No entendimento da Procuradoria, as alterações impõem “restrições inconstitucionais à garantia de gratuidade judiciária aos que comprovem insuficiência de recursos, na Justiça do Trabalho”.
Início do julgamento e voto vista
Em 2018, o caso começou a ser julgado pelo plenário. Naquela oportunidade, o ministro Luís Roberto Barroso, relator, entendeu que não há desproporcionalidade nas regras questionadas, uma vez que a limitação tem como objetivo restringir a judicialização excessiva das relações de trabalho. Barroso explicou que essa sobreutilização do Judiciário leva, por sua vez, à piora dos serviços prestados pela Justiça e prejudica os próprios empregados, dado que a morosidade incentiva os maus empregadores a faltarem com suas obrigações, buscando acordos favoráveis no futuro. “O Estado tem o poder e dever de administrar o nível de litigância para que permaneça em níveis razoáveis”, afirmou.

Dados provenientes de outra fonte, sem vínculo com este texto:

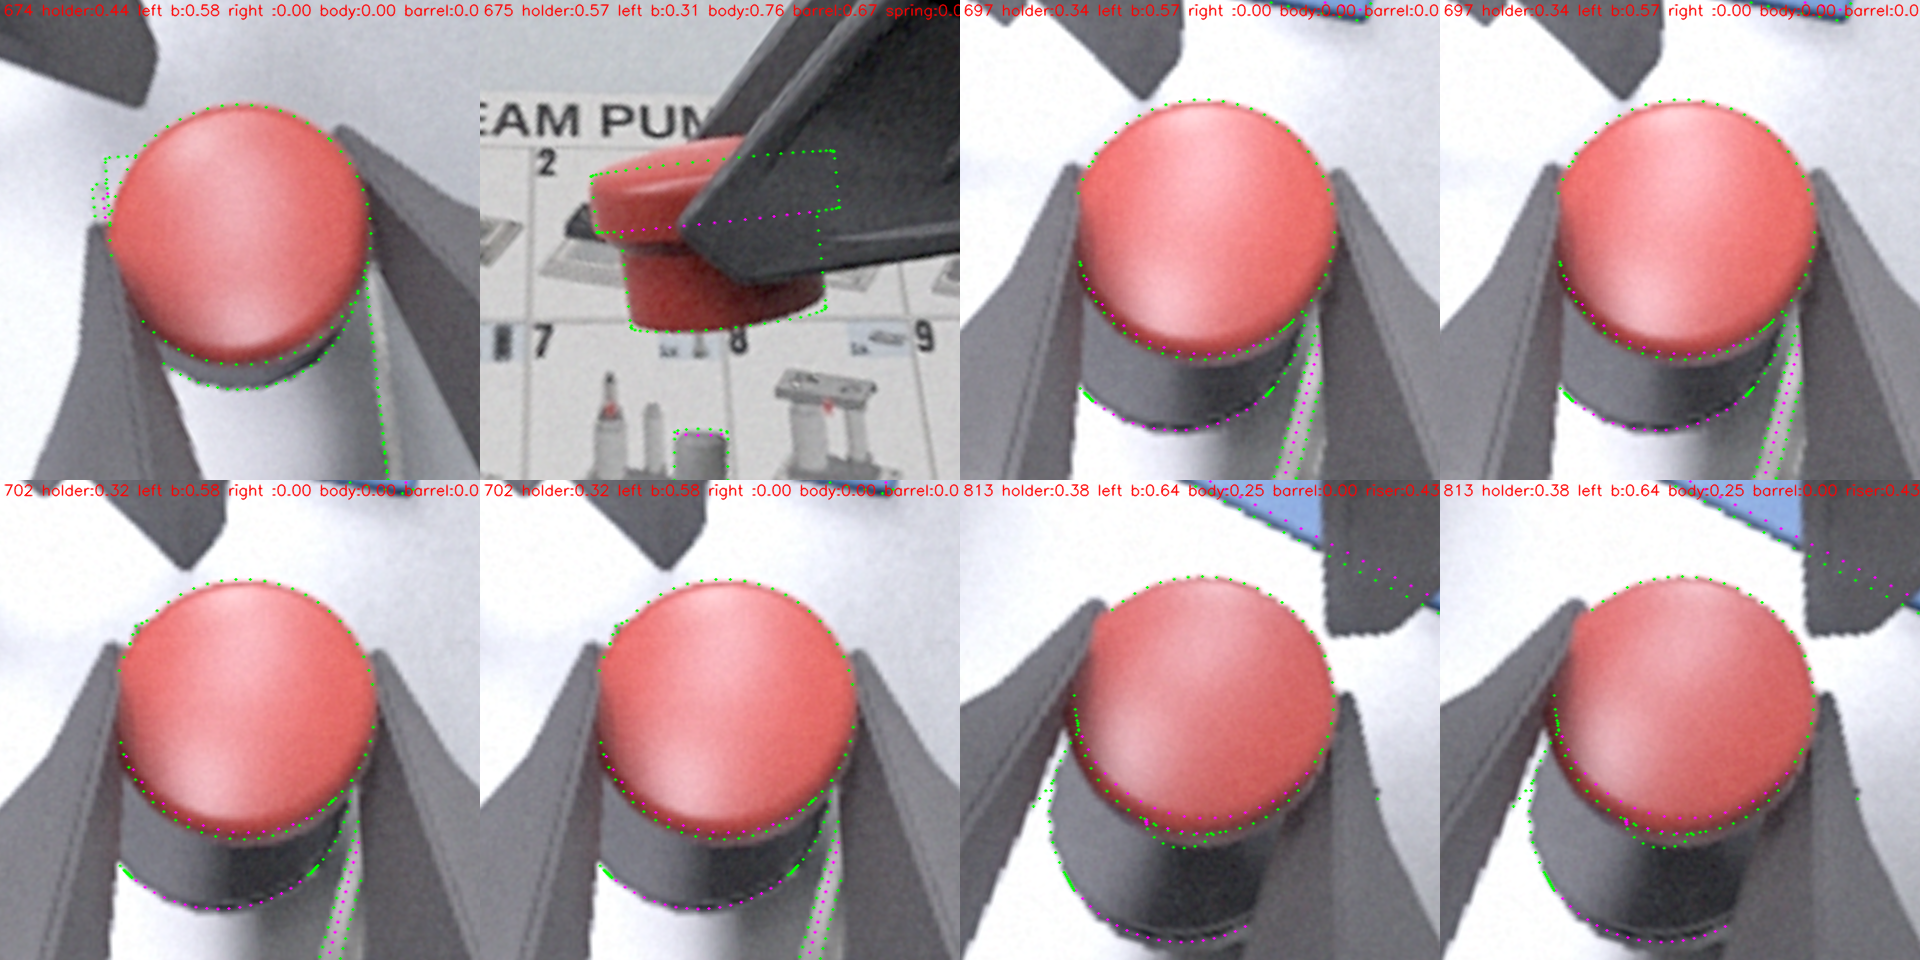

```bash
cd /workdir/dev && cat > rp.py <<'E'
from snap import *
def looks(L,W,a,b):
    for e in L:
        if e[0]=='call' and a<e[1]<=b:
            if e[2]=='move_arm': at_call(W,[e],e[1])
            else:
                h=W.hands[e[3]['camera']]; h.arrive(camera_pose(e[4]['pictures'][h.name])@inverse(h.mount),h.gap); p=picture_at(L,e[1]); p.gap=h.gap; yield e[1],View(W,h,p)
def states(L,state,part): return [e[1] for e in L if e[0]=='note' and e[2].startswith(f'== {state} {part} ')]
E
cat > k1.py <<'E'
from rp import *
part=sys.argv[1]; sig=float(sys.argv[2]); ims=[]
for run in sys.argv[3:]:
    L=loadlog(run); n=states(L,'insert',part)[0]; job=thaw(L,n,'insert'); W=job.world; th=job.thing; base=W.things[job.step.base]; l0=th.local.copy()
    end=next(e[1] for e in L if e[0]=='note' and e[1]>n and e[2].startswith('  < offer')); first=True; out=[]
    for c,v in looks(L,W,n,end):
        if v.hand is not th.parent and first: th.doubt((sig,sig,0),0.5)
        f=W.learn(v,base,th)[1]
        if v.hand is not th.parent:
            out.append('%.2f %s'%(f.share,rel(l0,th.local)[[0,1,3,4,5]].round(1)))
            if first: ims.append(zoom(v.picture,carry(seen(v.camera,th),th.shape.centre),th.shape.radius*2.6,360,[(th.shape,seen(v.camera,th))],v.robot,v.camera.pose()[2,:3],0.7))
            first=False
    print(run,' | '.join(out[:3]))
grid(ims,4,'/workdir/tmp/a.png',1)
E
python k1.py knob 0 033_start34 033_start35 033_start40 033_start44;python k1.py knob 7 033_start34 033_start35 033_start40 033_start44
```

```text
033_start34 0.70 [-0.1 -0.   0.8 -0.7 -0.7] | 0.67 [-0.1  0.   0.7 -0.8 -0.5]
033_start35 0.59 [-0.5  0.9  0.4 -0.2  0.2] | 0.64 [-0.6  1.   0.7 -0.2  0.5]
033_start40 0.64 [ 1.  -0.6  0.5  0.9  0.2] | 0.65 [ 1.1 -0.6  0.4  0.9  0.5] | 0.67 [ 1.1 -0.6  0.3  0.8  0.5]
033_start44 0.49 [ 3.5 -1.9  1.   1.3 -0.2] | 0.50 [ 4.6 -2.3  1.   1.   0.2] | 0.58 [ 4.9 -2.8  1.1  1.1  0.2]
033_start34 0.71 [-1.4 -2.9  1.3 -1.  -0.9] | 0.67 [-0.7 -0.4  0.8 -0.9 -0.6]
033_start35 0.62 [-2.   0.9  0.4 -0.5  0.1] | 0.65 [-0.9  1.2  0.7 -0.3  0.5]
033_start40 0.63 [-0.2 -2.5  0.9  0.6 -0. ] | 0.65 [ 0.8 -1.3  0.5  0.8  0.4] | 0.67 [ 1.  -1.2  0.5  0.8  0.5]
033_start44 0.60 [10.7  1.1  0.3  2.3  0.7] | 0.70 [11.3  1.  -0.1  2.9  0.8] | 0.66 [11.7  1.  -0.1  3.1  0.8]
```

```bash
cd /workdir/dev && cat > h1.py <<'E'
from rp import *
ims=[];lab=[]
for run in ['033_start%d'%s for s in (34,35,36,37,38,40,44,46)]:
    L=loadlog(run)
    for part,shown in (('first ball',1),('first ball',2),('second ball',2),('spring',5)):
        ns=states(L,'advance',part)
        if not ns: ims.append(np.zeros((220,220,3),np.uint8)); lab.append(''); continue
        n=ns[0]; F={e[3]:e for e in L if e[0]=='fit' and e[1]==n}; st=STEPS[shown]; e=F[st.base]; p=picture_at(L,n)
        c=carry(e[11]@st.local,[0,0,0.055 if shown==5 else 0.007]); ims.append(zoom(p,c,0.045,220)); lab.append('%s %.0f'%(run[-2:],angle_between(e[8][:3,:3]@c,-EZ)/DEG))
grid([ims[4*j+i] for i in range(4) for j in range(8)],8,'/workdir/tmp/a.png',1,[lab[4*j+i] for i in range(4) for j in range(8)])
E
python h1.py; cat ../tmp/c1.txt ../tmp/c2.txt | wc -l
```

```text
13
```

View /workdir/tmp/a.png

Posteriormente, Edson Fachin votou no sentido de julgar a ação totalmente procedente. Ele sustentou que os dispositivos questionados mitigaram em situações específicas o direito fundamental à assistência judicial gratuita e o direito fundamental ao acesso à Justiça. Em seguida, Luiz Fux pediu vista e suspendeu o julgamento.
Disposições proporcionais
Em voto-vista, o presidente da Corte manteve as alterações promovidas pela reforma trabalhista. De acordo com Fux, a lei veio para diferenciar o reclamante trabalhista que passa a dispor de capacidade econômica para arcar com os custos do processo daqueles que não podem fazê-lo, sem prejuízo da própria subsistência. “A gratuidade de justiça não constitui fim em si mesma, mas volta-se a melhor concretização do acesso à Justiça”, explicou.
De acordo com Fux, a ausência histórica de um sistema de sucumbência no processo do trabalho estabeleceu mecanismo de incentivo que resulta na perda de eficiência na Justiça do Trabalho nas ações realmente necessárias.
Luiz Fux entendeu que as alterações da reforma trabalhista são revestidas de “proporcionalidade” e frisou que, após as mudanças, houve redução sensível de ajuizamento de ações: “é o reflexo da racionalização das regras processuais trabalhistas”, destacou. Por fim, o presidente do STF acompanhou o entendimento do relator Barroso.